Por Antonio Medina Trejo*
Las redes sociales son el actual receptáculo de mensajes generados segundo a segundo, minuto a minuto y las 24 horas de todos los días del año por millones de internautas. Los temas son infinitos. Antes de que existieran las redes sociales, lo común era que los mensajes sólo se difundían por los medios masivos convencionales: prensa escrita, radio y televisión, donde los prejuicios sociales sobre temas susceptibles de discriminación social eran autoría de conductores de televisión, políticos, artistas, famosos o periodistas malintencionados o ignorantes, que hacían escarnio de las fobias sociales y legitimaban la discriminación desde su investidura de líderes de opinión.
Hoy en día, en los medios convencionales esos líderes intentan matizar sus discursos, y quienes saben el impacto de sus palabras, ya sea por convicción antidiscriminatoria o por ser políticamente correctos, tienen cautela. No quiere decir que ya no existan discriminadores en estos canales convencionales, pero han disminuido notablemente esas conductas atentatorias contra la dignidad de las personas. Esto no sucede con las redes sociales, que hasta el día de hoy, y que bueno, no tienen reglas de censura estrictas que limiten la libertad de las personas a decir lo que piensan, muchas veces a pesar de que sus dichos atenten contra la dignidad humana e incitan abiertamente al odio hacia grupos determinados de la población.
En estos espacios de interacción social, los no famosos influencers hacen uso de la libertad de expresión y liberan sin ninguna restricción los prejuicios culturales que se viven en la cotidaneidad de las personas. Muchas veces esa libertad de decir lo que se piensa raya en la discriminación y en ocasiones en la incitación abierta al odio hacia los diferentes, hacia quienes piensan distinto o en contra de sectores históricamente estigmatizados.
Un acontecimiento que cimbró las redes sociales por un acto de abierta discriminación se suscitó a finales del año pasado con el deportista Darío Larralde quien expresó el odio que siente hacia los gays por el supuesto acoso que vive cuando sale a las calles. De manera muy honesta y sentida dijo: “Me cagan los putos gays… A todas partes a que voy siempre hay un puto gay en la esquina viéndome”.
El video del deportista, hasta ese momento desconocido, se viralizó en pocas horas y un día después era trending topic en las redes sociales con destacado impacto en los medios convencionales. La reacción del activismo LGBTTTI fue feroz. No hubo líder de opinión que dejara de manifestar su rechazo a la conducta discriminatoria del deportista. No obstante, también hubo en las redes varios miles de mensajes de personas que estuvieron de acuerdo en que los homosexuales son una plaga.
Tal vez lo más destacable de este fenómeno, es la incitación al odio homofóbico que despertaron las declaraciones del joven Darío con la inmediata simpatía de quienes piensan igual que él, que sin saber las consecuencias de sus dichos, conjuntó en su red social a miles de nuevos seguidores apoyando su visión hitleriana de exterminio de los homosexuales: “Yo sé que Hitler era una mala persona pero en eso sí lo apoyo… me caga todo lo que hacen, todo lo que representan… nunca los voy a apoyar…”

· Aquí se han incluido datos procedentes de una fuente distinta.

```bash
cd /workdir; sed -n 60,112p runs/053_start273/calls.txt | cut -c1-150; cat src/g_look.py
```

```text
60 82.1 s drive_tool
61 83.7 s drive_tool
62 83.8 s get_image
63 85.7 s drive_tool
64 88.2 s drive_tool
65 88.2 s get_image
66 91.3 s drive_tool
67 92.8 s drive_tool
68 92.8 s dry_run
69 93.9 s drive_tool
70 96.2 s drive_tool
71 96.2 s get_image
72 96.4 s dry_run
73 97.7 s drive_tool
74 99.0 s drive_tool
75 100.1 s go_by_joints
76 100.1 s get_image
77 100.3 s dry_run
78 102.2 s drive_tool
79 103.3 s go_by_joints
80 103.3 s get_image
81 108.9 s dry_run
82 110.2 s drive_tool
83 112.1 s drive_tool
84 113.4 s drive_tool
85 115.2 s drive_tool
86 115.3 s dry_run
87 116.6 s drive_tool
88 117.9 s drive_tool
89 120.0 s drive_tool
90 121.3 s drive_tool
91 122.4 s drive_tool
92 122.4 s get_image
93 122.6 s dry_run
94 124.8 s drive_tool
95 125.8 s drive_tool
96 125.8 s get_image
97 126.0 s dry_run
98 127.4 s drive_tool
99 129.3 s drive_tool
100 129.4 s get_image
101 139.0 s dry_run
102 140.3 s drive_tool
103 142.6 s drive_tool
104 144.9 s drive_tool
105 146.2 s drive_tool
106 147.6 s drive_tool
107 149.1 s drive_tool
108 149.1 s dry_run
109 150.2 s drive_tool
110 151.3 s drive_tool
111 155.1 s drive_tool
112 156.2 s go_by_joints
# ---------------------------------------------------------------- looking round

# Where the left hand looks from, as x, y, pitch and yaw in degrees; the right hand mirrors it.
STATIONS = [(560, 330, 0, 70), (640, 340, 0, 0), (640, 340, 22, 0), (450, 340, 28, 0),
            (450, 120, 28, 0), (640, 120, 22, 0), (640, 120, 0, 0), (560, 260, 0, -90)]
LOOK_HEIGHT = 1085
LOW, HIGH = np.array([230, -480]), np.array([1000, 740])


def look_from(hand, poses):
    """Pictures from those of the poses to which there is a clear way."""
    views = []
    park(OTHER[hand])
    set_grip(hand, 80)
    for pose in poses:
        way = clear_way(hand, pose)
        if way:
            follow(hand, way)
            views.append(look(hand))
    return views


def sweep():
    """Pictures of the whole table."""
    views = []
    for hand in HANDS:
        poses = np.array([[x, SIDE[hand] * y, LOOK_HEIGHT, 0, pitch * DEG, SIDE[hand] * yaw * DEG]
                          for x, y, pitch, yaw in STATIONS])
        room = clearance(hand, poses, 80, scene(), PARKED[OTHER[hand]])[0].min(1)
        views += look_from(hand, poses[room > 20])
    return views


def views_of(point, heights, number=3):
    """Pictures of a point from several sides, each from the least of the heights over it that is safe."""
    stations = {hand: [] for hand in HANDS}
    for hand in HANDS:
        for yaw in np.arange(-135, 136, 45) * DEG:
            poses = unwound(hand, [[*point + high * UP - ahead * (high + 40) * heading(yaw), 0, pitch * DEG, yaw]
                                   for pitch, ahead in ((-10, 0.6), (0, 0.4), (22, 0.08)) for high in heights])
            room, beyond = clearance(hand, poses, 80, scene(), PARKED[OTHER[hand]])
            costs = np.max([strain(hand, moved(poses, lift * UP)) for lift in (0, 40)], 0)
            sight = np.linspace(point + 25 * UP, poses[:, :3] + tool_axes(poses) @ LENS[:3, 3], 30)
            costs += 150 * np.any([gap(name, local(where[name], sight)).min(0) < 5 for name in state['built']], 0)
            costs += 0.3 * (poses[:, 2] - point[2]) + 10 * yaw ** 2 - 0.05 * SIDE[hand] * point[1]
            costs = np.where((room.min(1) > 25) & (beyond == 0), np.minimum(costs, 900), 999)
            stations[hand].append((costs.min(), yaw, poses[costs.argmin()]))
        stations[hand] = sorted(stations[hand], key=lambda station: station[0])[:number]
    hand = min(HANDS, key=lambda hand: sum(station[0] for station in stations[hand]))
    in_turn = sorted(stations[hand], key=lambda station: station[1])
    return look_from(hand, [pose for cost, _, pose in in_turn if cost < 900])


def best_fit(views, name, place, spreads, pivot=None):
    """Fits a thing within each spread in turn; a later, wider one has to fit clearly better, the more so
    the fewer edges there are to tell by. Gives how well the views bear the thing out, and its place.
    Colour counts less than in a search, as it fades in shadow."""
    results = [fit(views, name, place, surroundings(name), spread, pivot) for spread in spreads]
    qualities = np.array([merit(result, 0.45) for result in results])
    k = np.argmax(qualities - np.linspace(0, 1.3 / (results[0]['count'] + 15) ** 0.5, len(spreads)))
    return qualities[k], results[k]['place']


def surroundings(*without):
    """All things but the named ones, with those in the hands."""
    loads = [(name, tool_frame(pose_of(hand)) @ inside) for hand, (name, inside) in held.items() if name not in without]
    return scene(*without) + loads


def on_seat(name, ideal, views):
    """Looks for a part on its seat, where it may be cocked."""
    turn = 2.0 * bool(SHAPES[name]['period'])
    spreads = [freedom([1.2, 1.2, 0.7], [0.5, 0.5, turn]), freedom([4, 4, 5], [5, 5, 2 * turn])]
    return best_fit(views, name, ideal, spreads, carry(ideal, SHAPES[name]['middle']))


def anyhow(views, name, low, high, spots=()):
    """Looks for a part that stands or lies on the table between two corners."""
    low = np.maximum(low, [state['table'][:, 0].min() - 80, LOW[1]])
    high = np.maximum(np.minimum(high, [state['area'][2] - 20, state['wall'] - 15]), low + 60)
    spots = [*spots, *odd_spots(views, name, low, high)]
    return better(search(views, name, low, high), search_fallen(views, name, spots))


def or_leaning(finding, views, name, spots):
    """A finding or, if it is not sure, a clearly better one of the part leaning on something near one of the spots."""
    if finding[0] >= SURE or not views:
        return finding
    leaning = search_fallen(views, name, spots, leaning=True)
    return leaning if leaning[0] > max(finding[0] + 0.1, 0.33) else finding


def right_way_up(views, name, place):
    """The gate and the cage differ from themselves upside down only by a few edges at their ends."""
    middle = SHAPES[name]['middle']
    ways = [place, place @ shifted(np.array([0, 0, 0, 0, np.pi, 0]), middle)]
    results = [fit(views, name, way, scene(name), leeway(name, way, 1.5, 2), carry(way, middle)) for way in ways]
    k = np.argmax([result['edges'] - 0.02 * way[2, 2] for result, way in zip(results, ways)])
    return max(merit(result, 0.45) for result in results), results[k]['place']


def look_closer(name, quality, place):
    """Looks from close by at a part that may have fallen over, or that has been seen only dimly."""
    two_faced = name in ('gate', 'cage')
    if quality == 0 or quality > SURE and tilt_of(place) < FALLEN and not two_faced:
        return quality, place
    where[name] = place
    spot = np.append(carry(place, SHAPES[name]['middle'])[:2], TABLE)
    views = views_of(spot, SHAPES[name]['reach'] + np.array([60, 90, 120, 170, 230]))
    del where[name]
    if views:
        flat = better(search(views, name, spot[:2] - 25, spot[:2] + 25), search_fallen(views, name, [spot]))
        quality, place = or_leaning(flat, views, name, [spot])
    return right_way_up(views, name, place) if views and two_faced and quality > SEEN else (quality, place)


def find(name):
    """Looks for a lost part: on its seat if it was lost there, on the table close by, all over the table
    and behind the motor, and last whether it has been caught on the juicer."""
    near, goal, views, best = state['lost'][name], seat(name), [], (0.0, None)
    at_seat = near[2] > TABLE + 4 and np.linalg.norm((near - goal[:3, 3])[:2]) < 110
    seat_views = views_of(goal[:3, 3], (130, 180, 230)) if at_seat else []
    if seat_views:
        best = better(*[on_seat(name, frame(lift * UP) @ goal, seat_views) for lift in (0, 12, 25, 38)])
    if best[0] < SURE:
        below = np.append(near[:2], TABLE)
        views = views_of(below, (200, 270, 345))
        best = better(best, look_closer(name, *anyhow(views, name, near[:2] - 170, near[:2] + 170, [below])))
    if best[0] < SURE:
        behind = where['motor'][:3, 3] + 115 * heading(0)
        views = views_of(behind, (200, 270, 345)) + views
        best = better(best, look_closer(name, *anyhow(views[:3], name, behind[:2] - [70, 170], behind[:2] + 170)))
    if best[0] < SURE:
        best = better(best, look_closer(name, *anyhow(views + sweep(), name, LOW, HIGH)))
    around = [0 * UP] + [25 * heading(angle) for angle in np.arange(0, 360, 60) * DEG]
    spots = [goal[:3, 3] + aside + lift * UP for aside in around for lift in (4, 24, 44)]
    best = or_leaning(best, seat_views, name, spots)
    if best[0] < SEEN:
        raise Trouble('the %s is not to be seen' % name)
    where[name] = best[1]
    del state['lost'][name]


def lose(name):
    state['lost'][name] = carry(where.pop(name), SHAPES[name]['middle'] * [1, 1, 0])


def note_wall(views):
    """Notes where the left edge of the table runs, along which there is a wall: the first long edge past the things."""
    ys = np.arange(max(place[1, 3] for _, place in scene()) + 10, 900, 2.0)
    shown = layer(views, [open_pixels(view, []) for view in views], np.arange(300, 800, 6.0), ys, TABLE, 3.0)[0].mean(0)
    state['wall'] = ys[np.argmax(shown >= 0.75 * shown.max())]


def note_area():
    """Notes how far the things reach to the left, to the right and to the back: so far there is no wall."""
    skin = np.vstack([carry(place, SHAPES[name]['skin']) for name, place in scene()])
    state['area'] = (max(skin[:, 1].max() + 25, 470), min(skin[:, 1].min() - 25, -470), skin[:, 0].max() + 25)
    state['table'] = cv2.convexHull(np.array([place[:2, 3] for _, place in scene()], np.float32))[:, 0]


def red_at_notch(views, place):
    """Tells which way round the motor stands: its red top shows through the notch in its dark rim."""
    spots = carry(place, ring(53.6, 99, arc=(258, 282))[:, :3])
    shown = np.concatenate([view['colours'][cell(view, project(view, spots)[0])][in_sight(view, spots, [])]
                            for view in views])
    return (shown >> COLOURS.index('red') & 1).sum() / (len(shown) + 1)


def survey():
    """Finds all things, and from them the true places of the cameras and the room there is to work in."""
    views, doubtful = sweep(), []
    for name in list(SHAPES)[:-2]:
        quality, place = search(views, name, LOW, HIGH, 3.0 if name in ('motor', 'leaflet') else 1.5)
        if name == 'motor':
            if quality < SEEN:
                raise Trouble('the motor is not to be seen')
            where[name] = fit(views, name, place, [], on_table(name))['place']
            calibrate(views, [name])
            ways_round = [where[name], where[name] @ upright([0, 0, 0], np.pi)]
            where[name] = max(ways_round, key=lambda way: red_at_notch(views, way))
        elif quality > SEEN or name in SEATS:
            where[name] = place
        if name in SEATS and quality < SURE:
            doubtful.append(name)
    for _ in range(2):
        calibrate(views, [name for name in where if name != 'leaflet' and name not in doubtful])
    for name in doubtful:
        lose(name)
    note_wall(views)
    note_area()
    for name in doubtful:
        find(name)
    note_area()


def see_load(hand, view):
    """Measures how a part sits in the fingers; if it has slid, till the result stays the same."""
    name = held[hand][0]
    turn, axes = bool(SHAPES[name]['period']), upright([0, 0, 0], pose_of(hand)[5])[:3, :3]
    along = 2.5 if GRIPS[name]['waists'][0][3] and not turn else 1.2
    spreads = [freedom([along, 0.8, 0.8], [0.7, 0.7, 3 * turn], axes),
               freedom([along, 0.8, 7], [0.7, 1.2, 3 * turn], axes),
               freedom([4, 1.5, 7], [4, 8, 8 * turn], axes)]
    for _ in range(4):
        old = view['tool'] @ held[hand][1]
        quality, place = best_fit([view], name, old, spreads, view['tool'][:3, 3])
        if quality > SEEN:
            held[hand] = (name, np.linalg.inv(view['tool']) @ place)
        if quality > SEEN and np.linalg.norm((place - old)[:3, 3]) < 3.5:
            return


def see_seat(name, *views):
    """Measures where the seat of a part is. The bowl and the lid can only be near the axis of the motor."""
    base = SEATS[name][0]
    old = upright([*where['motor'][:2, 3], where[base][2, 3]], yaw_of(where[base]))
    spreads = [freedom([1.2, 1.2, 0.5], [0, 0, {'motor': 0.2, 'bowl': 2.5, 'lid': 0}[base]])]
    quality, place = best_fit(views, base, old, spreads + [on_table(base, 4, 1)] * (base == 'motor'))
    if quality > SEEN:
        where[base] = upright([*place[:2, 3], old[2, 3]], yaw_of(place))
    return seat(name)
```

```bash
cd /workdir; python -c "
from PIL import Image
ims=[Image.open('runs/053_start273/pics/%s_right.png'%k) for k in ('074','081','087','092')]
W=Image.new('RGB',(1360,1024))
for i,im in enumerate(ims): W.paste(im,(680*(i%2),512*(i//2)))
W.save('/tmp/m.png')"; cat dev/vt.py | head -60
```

Es importante decir que quien esto escribe defiende la libertad de expresión de toda persona, aun no estando de acuerdo con sus posturas. Aunque es preciso destacar que esa libertad debe salvaguardarse mientras no se transgredan los derechos de otros.
Incitar al odio hacia un sector social, particularmente en este caso al colectivo LGBTTTI, desde luego violenta el derecho humano a la no discriminación plasmado en nuestro artículo 1º constitucional, además de que propicia la violencia criminal en contra de quienes culturalmente han sido señalados como plaga social debido a prejuicios heredados de épocas decimonónicas, cuando en realidad la plaga del odio a la diferencia es la que urge erradicar de nuestra sociedad.